The Archaeologist’s Daughter, Anthony Christie
Wayleave, 2019 £5.00
Where is her mother?
In Labrador, the archaeologist’s daughter, aged six and ‘in blue boots and yellow sou’wester, / is building herself a shore castle / of sixteenth century tiles’ while
her father, his back to the sea ice,
sketches the stone rows in the frozen bog
that show where its slow leaching of flesh
has honed to a bone cage
the Basque tile bearers
['She builds a castle on the shore']
Aged 14 and on the Lofoten Islands, the archaeologist’s daughter
[…] opens her Keats —
she will spend all day with him
while her father digs in the mud
for a buried boat.
['She climbs moon eggs on Vikten strand']

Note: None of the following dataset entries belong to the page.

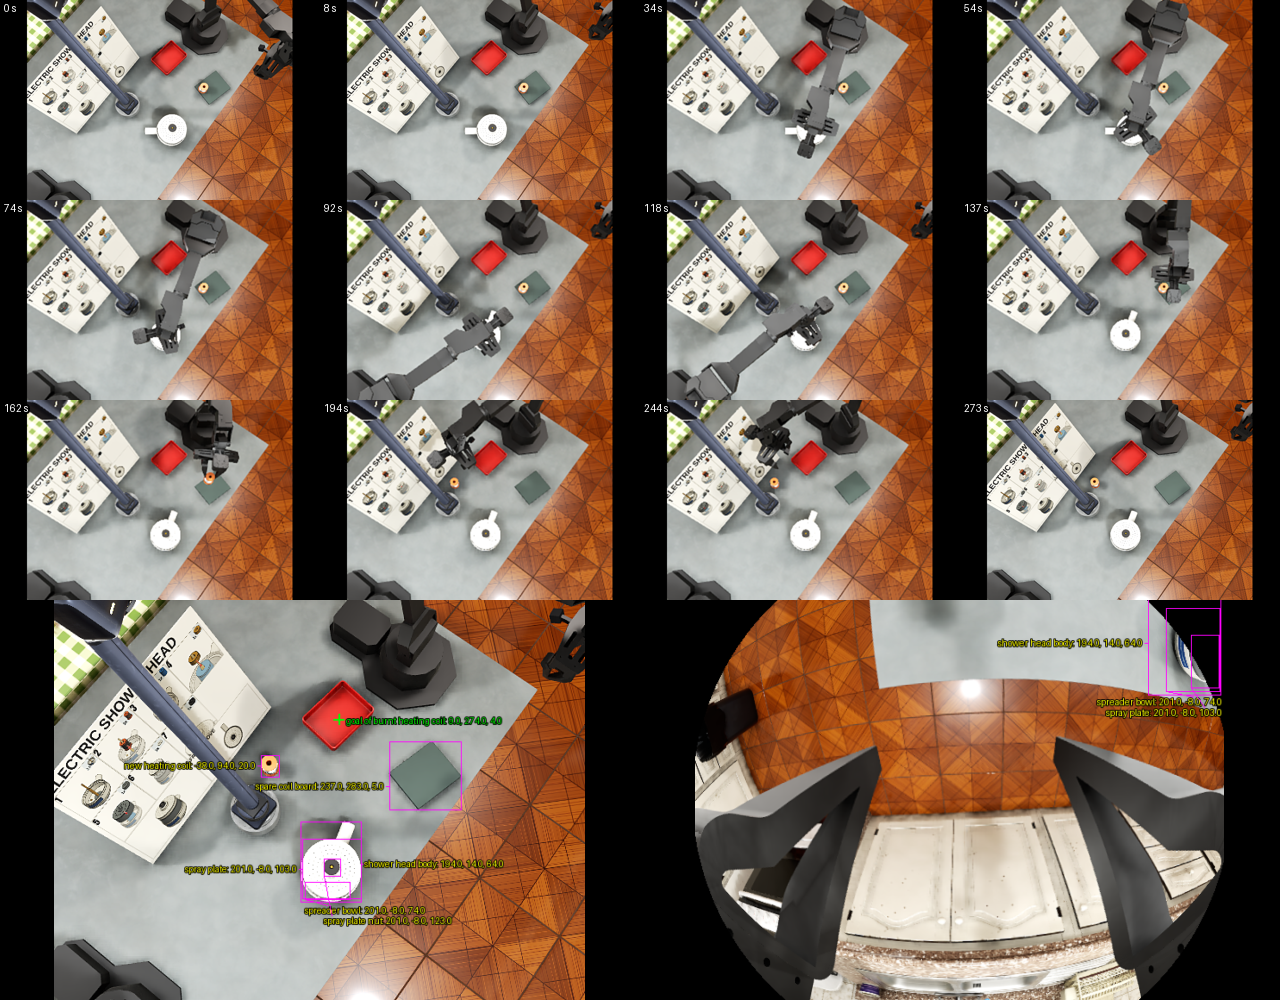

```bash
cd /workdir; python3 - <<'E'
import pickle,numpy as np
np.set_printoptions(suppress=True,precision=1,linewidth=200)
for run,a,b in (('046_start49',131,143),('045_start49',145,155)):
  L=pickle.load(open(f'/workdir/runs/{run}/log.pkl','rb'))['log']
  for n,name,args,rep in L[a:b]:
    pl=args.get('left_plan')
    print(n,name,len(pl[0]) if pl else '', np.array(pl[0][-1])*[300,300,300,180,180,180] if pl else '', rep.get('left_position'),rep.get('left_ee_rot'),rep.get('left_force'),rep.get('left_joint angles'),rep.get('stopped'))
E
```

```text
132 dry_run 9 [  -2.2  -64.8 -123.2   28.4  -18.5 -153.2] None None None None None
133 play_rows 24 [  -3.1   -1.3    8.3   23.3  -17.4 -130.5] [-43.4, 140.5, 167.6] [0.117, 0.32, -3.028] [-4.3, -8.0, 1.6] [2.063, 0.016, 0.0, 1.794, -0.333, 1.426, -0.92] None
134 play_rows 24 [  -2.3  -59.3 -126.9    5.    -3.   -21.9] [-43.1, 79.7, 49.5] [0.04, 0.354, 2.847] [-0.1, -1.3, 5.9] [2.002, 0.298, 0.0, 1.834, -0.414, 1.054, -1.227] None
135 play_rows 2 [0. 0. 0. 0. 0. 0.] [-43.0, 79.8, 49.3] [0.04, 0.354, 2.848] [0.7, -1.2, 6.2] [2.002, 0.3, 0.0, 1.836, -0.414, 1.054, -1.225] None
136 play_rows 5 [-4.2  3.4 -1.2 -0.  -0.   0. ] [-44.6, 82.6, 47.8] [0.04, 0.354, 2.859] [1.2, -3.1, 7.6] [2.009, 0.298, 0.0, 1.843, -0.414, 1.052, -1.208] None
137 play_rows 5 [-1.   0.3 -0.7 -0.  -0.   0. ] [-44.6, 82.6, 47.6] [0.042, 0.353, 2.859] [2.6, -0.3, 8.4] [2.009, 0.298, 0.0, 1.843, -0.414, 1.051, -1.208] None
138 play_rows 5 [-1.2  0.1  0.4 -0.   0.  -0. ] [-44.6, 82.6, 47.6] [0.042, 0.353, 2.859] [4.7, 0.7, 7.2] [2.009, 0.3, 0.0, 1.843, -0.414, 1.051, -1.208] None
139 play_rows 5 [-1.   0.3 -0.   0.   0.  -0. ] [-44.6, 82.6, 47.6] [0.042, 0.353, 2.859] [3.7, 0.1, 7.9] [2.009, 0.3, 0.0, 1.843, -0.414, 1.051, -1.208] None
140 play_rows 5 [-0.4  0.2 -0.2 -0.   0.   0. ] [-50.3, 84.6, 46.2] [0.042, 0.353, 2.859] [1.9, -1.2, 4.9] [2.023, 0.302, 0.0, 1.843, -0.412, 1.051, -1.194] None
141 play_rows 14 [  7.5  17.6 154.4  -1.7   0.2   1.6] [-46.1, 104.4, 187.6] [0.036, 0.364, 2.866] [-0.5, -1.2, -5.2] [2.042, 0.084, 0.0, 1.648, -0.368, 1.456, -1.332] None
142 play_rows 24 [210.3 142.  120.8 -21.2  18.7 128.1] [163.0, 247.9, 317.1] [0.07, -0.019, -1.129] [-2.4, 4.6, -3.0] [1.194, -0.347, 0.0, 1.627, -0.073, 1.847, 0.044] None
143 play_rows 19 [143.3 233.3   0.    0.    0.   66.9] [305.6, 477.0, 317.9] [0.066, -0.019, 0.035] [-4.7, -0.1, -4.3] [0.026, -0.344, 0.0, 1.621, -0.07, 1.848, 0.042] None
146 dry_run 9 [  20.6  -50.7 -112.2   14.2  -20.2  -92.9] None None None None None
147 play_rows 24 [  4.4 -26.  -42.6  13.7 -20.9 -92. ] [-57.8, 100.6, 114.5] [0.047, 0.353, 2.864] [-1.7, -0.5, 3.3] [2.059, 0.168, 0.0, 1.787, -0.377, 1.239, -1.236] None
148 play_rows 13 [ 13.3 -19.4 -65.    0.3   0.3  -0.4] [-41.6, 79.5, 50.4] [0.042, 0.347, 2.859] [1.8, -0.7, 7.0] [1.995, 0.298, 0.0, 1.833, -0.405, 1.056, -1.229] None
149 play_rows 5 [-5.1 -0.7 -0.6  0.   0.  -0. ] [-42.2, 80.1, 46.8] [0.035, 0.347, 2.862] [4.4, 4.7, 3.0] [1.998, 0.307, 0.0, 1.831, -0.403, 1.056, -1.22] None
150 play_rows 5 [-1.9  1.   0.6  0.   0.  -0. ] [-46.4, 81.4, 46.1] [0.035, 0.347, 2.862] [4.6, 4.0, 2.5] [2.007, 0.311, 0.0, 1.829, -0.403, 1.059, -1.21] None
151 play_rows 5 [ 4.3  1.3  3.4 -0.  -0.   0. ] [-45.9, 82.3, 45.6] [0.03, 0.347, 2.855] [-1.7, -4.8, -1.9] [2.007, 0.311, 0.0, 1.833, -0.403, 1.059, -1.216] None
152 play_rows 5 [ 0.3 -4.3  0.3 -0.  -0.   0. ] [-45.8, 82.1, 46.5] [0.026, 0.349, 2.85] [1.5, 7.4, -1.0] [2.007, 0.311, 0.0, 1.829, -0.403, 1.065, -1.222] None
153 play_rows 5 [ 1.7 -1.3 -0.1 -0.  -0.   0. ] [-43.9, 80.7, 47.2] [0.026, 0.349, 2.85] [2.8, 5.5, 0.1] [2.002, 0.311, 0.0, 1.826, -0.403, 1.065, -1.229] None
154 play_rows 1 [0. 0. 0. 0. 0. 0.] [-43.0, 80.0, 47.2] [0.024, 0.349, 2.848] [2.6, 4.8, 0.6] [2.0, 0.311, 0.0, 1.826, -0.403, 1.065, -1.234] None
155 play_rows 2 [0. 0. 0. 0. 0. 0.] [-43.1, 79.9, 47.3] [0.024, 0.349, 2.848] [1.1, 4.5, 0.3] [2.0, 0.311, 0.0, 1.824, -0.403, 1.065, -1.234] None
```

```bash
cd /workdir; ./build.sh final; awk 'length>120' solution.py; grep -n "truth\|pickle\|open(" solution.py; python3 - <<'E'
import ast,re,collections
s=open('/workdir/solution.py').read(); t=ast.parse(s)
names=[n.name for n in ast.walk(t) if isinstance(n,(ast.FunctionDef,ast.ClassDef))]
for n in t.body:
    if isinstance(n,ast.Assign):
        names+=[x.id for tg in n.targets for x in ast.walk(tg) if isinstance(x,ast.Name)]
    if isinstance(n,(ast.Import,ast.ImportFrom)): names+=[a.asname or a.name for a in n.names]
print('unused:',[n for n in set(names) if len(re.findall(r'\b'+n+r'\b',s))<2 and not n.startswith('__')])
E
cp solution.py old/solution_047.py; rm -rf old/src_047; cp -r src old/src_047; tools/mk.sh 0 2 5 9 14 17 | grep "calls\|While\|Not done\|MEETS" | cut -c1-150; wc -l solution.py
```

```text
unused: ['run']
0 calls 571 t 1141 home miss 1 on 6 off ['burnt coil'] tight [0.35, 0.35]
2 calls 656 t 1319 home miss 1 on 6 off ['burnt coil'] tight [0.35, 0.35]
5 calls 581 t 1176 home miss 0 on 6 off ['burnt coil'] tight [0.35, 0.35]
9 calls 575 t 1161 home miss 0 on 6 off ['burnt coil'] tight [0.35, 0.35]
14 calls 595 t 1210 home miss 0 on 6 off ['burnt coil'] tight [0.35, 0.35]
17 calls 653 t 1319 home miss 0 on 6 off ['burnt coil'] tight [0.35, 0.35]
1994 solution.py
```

Aged 46, the archaeologist’s daughter is ‘four days too late, distracted / by the limitless possibilities / of walls laid bare in the high arctic / by a shift in the permafrost.’ She is holding her father’s hand —
[…] tracing in its scars and blemishes
the record of his seven decades
as if it were parchment
which it could well be, she thinks,
if she stretched it on a frame like goatskin
and chastened it white with pumice.
['She considers the nature of parchment']
Where is the archaeologist's daughter’s mother? Perhaps she is the woman who ‘ponders mortality on the cemetery of a Roman brothel’ and explains
the foetus is full term [...]
the tension of bone and tendon
straining for air
the mother’s jawline frozen
mid scream —
And after that ‘scream’, ‘her granddaughter / brings her / a flask of hot tea’.
There is no direct mention of the granddaughter’s mother. We are never quite sure who the tea-drinker is. And then suddenly there are mothers and children everywhere (but blink and you’ll miss them).
For me, the absent mother is the presence who pervades these poems.